Figure 6.1: A convolutional object detector processes the input image to generate a sequence of representations of decreasing resolutions. It computes for every h,w, at every scale s, a pre-defined number of bounding boxes whose centers are in the image area corresponding to that cell, and whose size are such that they fit in its receptive field. Each prediction takes the form of the estimates ($\hat{x}_1,\hat{x}_2,\hat{y}_1,\hat{y}_2$), represented by the red boxes above, and a vector of $C+1$ logits for the $C$ classes of interest, and an additional “no object” class.

Figure 6.2: Examples of object detection with the Single-Shot Detector [Liu et al., 2015].
Detection is achieved by adding $S$ convolutional layers, each processing a $Z_s$ and computing for every tensor indices $h,w$ the coordinates of a bounding box, and the associated logits. If there are $C$ object classes, there are $C+1$ logits, the additional one standing for “no object.” Hence, each additional convolution layer has $4+C+1$ output channels. The SSD algorithm in particular generates several bounding boxes per $s,h,w$, each dedicated to a hard-coded range of aspect ratios.
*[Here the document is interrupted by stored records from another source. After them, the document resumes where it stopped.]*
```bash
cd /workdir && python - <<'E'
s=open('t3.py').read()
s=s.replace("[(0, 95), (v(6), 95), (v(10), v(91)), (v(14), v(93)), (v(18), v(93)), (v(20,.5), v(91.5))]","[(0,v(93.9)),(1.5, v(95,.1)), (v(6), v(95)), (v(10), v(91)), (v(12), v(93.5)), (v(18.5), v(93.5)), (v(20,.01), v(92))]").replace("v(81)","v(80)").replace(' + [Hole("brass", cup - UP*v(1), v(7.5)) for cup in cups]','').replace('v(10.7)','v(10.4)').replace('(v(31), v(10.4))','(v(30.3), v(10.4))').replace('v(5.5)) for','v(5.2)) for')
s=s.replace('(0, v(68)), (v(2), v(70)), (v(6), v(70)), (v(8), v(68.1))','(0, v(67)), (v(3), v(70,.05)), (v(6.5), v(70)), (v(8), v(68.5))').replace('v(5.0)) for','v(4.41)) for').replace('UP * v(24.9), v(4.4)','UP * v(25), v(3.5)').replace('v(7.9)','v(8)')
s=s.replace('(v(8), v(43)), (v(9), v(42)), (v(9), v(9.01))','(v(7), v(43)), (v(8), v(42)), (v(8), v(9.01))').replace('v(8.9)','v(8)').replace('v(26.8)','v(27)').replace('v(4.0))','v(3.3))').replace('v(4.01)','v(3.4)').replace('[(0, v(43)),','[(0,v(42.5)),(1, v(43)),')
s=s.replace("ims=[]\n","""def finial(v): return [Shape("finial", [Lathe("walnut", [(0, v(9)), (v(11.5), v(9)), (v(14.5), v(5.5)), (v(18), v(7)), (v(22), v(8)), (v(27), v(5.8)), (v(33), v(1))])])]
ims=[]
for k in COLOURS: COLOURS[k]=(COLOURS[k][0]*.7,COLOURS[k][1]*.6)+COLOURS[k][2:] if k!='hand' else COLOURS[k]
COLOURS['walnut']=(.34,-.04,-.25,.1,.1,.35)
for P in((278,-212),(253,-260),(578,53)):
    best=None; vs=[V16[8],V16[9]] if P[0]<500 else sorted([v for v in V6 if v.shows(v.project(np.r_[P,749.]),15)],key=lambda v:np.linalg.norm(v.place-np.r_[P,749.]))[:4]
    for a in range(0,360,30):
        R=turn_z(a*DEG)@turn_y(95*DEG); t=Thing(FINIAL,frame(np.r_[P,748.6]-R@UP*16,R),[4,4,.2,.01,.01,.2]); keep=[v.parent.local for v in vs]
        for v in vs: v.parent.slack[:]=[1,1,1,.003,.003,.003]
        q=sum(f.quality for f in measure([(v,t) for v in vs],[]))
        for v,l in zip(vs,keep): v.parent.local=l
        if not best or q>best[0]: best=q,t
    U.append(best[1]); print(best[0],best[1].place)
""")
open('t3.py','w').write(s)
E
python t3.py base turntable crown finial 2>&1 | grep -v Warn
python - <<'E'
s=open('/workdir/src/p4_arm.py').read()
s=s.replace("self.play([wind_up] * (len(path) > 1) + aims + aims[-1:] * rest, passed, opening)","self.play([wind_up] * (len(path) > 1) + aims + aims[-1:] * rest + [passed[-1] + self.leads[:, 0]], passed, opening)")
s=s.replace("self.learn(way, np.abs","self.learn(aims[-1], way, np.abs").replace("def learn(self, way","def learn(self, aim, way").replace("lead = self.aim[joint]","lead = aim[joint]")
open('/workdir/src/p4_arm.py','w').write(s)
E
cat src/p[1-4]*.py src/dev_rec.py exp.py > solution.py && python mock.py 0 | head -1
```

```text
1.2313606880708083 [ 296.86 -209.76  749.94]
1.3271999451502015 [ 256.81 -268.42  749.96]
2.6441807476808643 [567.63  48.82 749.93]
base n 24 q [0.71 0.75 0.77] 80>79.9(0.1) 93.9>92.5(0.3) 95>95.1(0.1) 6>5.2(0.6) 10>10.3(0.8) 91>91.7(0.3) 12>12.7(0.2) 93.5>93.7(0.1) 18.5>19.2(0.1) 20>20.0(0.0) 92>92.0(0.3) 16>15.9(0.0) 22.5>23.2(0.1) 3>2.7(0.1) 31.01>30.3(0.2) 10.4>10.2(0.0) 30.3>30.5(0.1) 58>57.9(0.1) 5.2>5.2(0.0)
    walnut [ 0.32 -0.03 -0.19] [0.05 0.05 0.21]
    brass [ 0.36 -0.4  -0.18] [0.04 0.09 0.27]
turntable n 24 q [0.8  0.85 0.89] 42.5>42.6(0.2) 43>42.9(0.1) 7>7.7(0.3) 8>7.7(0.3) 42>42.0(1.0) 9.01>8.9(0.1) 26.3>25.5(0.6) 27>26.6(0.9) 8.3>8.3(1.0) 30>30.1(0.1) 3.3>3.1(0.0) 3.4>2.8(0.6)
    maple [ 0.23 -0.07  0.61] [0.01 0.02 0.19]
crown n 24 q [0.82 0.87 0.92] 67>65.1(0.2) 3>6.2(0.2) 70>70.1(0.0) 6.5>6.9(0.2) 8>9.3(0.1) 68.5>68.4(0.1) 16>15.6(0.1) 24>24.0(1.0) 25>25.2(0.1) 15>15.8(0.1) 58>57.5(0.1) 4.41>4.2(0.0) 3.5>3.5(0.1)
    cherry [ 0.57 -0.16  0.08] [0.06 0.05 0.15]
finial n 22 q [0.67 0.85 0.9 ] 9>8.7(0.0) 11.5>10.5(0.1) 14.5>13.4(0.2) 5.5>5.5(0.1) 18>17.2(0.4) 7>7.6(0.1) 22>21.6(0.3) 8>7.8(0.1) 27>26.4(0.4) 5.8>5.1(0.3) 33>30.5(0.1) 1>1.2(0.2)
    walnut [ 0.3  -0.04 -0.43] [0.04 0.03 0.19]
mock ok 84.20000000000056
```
Training sets for object detection are costly to create, since the labeling with bounding boxes requires a slow human intervention. To mitigate this issue, the standard approach is to start with a convolutional model that has been pre-trained on a large classification data set such as VGG-16 for the original SSD, and to replace its final fully-connected layers with additional convolutional ones. Surprisingly, models trained for classification only have learned feature representations that can be repurposed for object detection, even though that task involves the regression of geometric quantities.
During training, every ground-truth bounding box is associated with its $s,h,w$, and induces a loss term composed of a cross-entropy loss for the logits, and a regression loss such as MSE for the bounding box coordinates. Every other $s,h,w$ free of bounding-box match induces a cross-entropy only penalty to predict the class “no object”.